Pallas Athene, 1898 by Gustav Klimt
The Athena of myth is a paradox, an external contradiction but internally consistent: a goddess with what some women, Pomeroy and Cantarella, for example, consider masculine powers. The Athena of a state religion or state cult is another persona and not the subject of this study. In mythology Athena poses a curious androgynous power. Is she externally female but internally male or is it that her myth persona is ambiguous? To us, wisdom and war may seem strange mindmates of this patron goddess, impossible alloys. Here it may be merely a cross-cultural and diachronic dilemma, but Athena's compound persona is nonetheless fascinating.

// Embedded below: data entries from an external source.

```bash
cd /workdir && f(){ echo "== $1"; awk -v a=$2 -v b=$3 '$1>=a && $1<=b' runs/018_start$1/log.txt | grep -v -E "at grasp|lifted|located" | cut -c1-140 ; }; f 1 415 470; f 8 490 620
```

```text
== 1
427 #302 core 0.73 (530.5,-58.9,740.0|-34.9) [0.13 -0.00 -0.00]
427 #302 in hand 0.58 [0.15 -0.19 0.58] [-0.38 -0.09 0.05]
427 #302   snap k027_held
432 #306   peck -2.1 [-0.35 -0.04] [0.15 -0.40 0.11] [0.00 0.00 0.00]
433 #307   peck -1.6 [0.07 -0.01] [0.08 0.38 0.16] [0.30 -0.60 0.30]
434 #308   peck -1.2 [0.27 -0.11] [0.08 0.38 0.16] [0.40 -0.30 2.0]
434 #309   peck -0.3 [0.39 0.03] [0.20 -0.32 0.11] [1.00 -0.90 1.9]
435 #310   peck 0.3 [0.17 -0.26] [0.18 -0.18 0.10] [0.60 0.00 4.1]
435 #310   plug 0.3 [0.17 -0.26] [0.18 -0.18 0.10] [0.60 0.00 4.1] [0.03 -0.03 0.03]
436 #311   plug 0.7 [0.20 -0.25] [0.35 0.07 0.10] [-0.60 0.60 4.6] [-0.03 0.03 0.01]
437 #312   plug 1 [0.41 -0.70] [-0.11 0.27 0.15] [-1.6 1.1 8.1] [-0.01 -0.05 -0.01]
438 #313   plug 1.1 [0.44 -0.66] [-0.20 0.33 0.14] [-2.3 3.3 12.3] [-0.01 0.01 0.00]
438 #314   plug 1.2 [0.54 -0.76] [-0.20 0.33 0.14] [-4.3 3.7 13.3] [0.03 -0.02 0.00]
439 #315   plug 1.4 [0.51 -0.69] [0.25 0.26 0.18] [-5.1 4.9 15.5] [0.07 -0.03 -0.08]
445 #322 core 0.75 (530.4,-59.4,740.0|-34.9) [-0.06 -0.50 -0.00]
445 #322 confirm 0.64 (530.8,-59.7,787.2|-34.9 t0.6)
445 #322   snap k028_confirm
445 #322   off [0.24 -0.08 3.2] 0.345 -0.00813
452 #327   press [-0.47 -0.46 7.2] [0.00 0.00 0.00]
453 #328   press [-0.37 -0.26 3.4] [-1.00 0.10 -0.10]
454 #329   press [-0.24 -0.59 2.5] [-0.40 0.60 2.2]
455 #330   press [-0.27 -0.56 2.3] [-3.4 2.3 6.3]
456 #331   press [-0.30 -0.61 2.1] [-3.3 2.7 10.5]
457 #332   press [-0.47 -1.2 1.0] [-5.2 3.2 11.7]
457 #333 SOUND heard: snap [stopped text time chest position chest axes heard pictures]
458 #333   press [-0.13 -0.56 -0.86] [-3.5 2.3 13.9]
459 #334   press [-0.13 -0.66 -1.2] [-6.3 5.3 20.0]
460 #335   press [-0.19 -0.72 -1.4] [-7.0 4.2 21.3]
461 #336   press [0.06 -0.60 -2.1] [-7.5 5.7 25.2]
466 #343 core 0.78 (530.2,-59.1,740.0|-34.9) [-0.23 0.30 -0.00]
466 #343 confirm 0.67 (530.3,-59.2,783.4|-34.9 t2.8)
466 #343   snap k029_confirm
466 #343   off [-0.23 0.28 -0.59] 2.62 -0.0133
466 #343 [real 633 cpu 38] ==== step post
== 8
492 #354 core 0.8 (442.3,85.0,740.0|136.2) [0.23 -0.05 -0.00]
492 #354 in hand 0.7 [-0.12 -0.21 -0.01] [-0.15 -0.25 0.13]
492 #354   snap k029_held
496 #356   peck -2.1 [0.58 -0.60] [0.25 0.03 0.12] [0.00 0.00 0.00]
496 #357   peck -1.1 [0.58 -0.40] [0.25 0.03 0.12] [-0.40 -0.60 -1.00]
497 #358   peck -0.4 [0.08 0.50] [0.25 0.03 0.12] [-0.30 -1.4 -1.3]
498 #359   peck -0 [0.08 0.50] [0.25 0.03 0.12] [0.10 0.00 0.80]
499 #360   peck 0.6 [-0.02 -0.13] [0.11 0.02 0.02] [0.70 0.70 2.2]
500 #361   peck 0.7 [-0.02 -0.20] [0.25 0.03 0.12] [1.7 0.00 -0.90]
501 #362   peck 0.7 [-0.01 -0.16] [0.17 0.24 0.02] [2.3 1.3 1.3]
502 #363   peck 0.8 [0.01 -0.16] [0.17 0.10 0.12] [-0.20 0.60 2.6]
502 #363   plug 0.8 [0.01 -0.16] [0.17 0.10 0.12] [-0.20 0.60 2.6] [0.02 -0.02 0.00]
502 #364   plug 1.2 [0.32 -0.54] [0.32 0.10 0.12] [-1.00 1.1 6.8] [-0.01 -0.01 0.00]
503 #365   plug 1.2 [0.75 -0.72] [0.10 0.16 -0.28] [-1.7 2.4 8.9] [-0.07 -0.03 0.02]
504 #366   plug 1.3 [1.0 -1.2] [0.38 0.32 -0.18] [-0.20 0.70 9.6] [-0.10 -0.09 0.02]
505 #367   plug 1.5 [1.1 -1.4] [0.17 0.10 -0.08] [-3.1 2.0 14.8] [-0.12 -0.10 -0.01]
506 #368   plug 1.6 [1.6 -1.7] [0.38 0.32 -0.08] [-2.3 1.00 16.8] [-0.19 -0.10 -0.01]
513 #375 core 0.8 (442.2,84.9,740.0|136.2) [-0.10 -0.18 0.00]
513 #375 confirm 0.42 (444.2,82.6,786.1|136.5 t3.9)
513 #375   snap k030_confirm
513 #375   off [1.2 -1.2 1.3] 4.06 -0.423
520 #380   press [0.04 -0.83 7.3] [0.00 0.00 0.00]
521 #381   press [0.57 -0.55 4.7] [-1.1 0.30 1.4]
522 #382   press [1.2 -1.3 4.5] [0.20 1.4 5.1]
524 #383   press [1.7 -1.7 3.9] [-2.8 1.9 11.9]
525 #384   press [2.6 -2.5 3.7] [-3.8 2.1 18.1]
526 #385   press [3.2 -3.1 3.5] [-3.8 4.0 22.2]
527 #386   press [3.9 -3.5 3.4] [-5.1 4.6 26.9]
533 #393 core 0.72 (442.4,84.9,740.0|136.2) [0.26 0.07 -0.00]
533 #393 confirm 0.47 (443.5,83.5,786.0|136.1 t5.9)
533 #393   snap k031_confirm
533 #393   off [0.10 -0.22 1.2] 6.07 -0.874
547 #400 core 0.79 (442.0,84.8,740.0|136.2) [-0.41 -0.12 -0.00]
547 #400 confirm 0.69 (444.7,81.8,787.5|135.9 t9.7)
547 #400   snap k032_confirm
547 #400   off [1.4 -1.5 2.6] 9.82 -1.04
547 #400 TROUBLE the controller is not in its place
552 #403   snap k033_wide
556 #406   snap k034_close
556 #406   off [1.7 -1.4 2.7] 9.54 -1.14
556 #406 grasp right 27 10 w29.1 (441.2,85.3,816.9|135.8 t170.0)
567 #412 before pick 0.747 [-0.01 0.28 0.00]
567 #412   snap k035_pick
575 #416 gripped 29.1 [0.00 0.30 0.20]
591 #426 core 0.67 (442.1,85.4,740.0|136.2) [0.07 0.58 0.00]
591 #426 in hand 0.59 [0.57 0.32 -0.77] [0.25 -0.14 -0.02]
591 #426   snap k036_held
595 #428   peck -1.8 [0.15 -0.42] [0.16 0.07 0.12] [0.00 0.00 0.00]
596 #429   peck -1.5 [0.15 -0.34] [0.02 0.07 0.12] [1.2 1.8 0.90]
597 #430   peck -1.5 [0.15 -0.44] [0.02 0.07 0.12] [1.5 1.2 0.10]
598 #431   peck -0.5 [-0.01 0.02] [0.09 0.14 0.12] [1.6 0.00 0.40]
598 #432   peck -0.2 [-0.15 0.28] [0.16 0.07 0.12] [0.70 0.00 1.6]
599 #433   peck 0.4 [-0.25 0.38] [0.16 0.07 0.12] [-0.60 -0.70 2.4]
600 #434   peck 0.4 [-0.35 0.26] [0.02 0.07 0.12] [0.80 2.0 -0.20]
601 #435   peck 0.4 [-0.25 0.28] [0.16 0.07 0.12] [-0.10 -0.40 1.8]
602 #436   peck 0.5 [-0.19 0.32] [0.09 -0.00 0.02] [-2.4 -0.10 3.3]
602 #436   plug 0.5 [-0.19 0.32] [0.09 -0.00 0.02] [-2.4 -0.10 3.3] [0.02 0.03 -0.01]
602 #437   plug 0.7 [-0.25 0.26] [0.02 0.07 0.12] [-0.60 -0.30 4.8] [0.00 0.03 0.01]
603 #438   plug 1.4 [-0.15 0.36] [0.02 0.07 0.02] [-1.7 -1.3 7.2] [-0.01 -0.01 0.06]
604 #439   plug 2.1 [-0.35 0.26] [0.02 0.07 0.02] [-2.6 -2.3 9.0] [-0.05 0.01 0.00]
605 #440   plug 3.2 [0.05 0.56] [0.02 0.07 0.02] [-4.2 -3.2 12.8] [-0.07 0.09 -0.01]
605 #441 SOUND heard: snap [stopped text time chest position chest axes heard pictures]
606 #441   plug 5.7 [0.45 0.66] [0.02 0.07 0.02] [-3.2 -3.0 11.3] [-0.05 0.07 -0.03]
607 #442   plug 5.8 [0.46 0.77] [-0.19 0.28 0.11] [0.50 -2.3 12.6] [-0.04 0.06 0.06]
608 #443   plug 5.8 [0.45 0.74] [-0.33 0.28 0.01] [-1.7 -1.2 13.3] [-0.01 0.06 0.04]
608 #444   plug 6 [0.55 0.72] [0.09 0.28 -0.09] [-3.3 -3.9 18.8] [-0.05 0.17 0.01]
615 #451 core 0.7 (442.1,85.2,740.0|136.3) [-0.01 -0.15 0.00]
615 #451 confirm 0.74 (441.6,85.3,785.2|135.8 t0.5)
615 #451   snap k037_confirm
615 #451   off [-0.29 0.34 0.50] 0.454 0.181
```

Gustav Klimt's use of Classical myth iconography is directly derivative of antiquity in his many images of Athena. Perhaps the outstanding image of this goddess since Classical antiquity, however, is his Pallas Athene of 1898. She is a very different persona from his famous femmes fatales whose sexuality is overwhelming, for example his Judith and the Head of Holofernes (1901) and Danae (1907-8). Here it is Athena's divinity which Klimt finds more interesting, rather than her sexuality, which is not surprising given the gender ambiguities she demonstrated in Greek antiquity. Perhaps Klimt implies that power is a catalyst to sexual instincts, as history has long suggested that power is one of the most important sexual stimuli in human behavior and that the desire for power is strongly connected to sexual desire. In any case, this somewhat asexual Greek goddess becomes Klimt's most powerful female in his art.